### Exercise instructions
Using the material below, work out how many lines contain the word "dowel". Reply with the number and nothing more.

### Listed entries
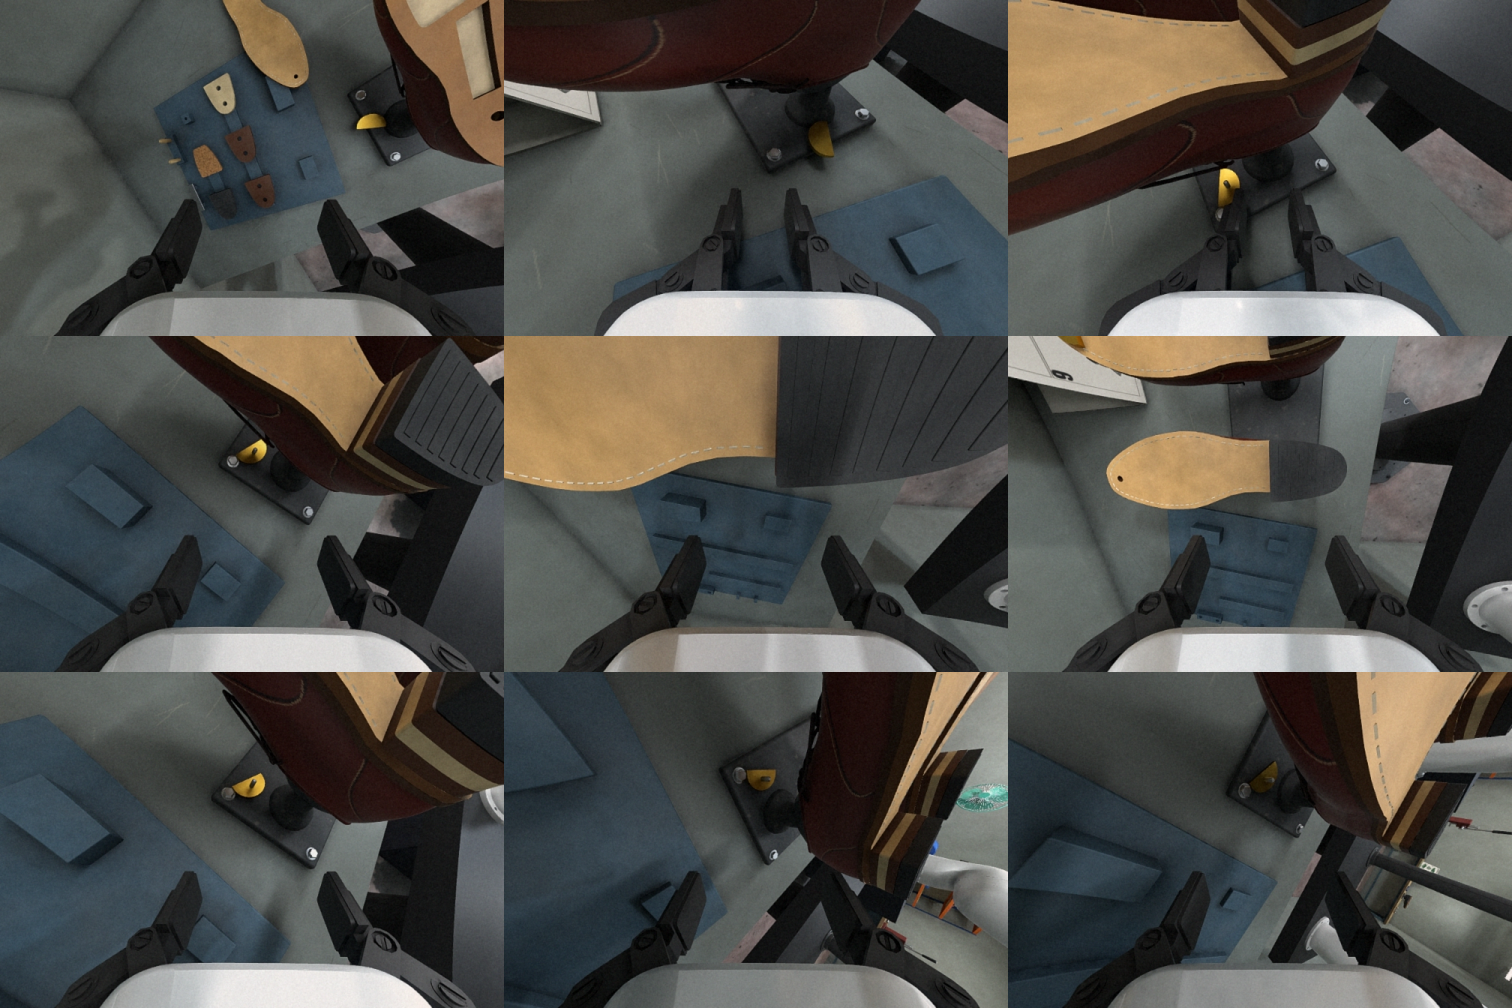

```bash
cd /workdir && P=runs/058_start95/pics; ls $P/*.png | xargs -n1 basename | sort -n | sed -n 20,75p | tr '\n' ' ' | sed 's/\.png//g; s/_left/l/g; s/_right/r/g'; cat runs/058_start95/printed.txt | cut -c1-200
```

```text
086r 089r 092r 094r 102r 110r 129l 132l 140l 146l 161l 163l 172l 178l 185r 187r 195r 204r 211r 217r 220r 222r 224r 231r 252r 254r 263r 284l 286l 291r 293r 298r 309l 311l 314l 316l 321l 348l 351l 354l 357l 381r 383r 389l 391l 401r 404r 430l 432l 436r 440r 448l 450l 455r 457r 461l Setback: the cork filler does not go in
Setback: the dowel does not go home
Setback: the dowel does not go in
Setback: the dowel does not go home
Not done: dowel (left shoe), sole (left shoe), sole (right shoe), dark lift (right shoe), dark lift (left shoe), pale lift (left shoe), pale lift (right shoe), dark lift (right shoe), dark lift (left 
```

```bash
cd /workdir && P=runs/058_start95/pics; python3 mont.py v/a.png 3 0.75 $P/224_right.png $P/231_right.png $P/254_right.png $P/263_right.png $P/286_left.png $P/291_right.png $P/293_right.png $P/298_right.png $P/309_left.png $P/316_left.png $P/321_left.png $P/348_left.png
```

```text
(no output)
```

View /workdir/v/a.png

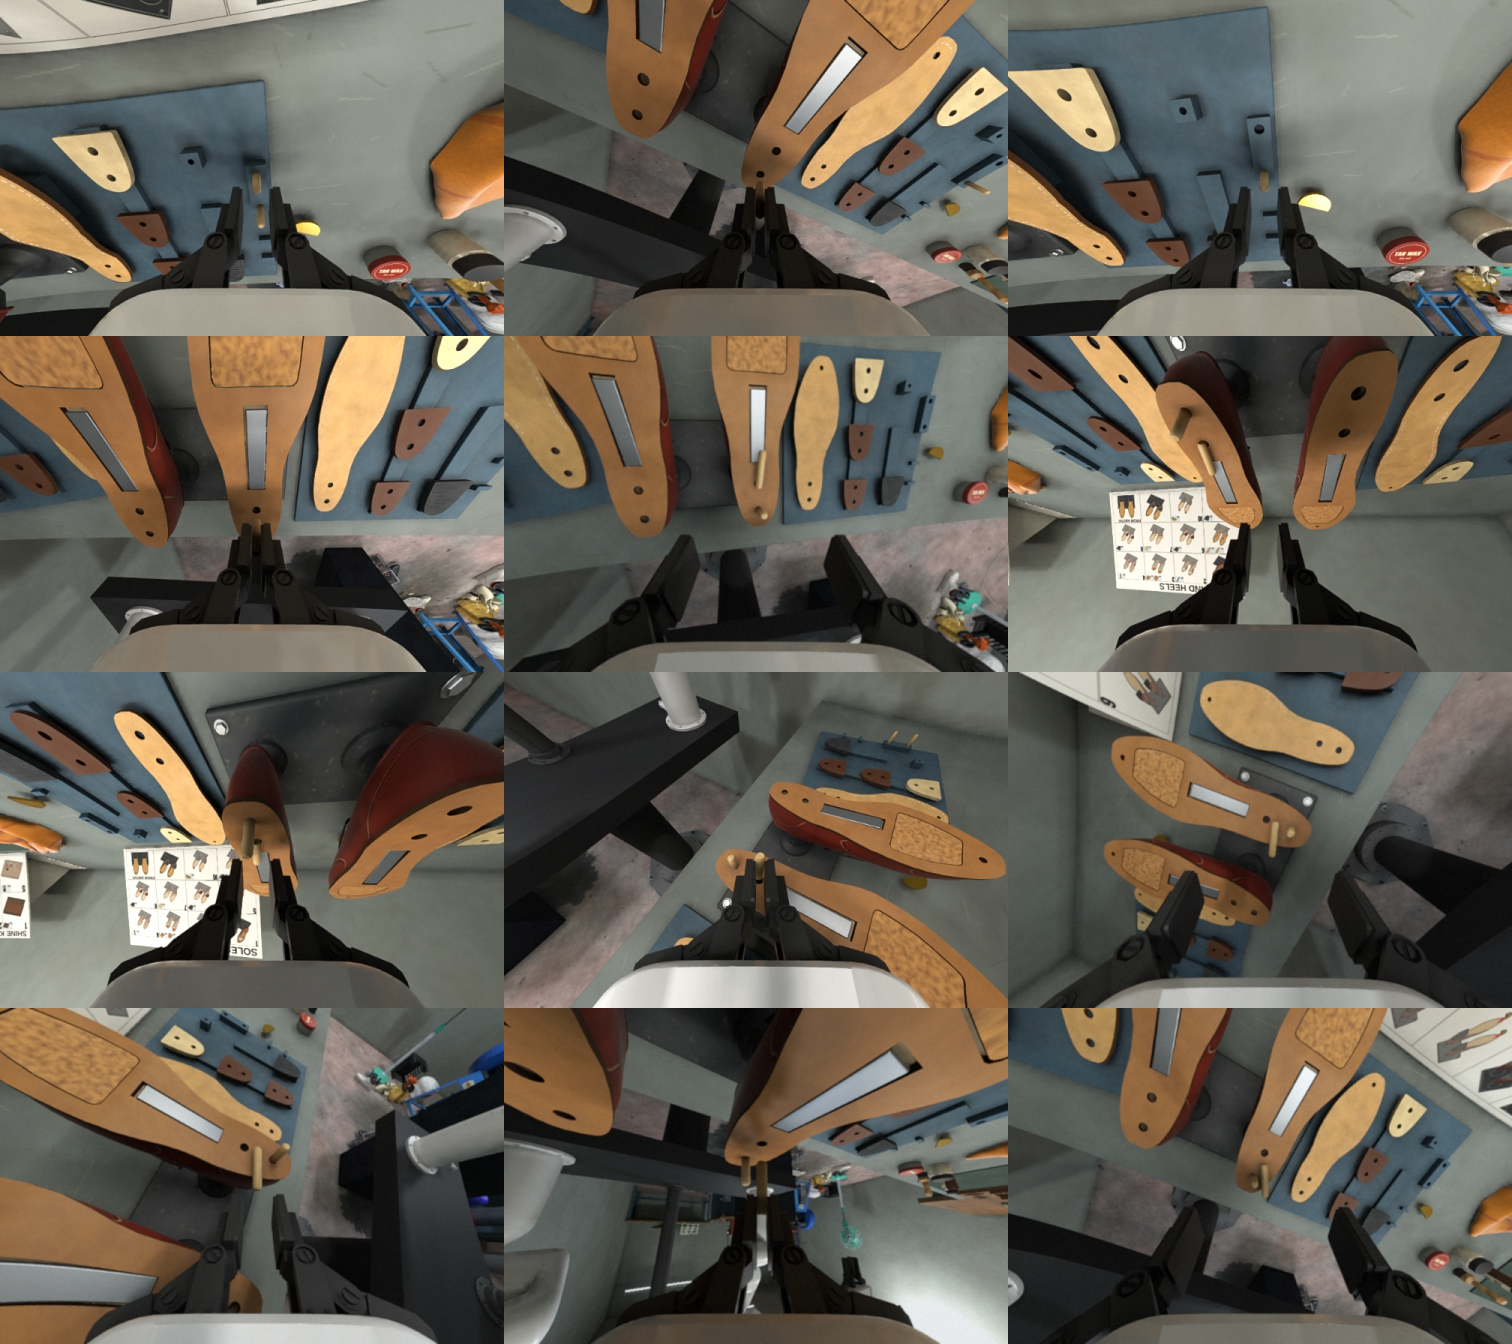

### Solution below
4